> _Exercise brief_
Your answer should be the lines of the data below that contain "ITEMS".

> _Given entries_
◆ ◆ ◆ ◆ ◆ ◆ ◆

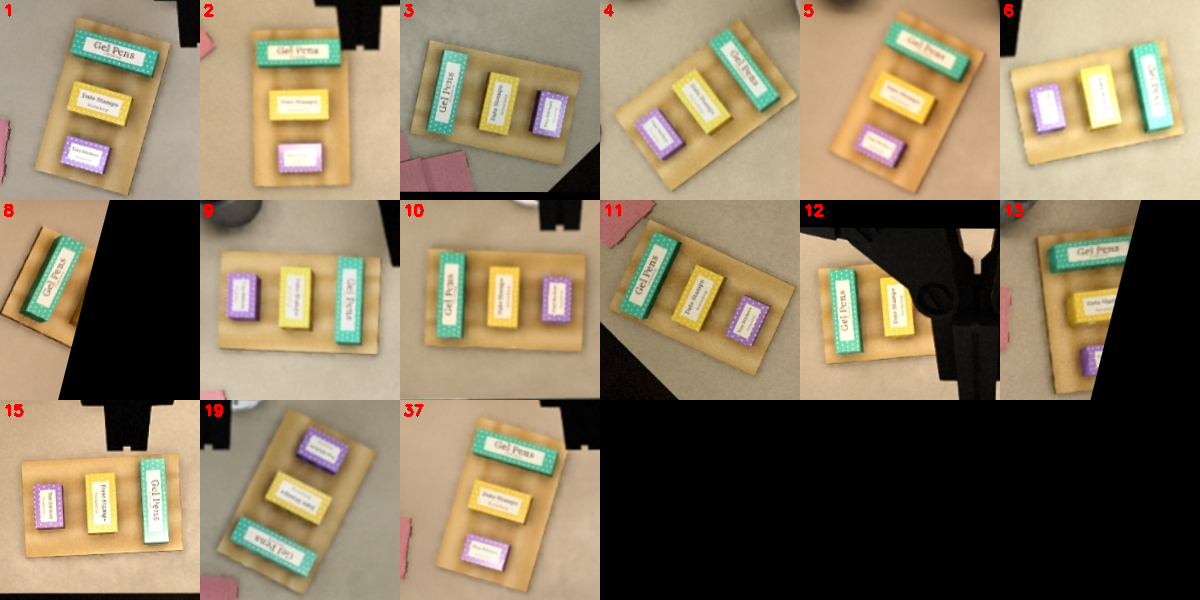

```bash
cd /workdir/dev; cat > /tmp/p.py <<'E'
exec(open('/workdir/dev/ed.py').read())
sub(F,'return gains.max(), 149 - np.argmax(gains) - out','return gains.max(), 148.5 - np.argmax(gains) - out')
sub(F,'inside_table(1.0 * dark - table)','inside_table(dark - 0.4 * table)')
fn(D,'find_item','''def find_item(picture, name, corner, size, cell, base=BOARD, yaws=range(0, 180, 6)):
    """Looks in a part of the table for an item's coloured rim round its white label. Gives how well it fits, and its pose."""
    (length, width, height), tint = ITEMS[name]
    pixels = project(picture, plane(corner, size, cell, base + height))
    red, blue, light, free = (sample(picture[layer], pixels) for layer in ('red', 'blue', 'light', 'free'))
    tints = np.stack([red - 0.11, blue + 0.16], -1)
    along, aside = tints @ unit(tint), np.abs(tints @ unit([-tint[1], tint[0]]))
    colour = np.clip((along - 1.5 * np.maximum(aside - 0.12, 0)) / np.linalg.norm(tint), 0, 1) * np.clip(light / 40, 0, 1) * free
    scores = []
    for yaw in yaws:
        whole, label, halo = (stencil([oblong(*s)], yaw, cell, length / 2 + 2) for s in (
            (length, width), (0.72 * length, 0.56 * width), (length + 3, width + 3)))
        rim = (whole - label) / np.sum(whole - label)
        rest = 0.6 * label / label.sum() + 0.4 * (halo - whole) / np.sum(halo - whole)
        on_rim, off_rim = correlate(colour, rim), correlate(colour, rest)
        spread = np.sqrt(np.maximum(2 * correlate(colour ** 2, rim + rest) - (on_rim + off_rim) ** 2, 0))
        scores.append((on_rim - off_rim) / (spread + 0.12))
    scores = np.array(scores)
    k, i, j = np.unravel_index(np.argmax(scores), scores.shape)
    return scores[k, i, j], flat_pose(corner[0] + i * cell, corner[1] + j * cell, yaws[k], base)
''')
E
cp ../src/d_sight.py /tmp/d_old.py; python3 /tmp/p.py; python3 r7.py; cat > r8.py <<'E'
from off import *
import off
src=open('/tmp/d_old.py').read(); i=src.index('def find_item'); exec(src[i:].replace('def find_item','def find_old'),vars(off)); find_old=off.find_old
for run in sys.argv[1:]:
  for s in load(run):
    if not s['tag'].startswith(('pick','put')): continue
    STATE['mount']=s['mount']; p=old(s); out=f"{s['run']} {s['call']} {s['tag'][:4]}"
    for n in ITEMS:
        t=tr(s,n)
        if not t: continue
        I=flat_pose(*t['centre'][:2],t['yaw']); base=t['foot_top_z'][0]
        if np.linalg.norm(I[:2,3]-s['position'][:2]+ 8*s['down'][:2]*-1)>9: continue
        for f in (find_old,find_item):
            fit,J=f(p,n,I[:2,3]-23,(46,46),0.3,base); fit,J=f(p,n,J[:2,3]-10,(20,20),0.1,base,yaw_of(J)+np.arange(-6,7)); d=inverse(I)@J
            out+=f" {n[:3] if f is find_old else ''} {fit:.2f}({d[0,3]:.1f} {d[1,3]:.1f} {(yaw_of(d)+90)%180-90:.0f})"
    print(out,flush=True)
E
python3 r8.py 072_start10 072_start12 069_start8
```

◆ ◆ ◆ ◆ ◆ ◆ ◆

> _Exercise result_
    (length, width, height), tint = ITEMS[name]
    for n in ITEMS:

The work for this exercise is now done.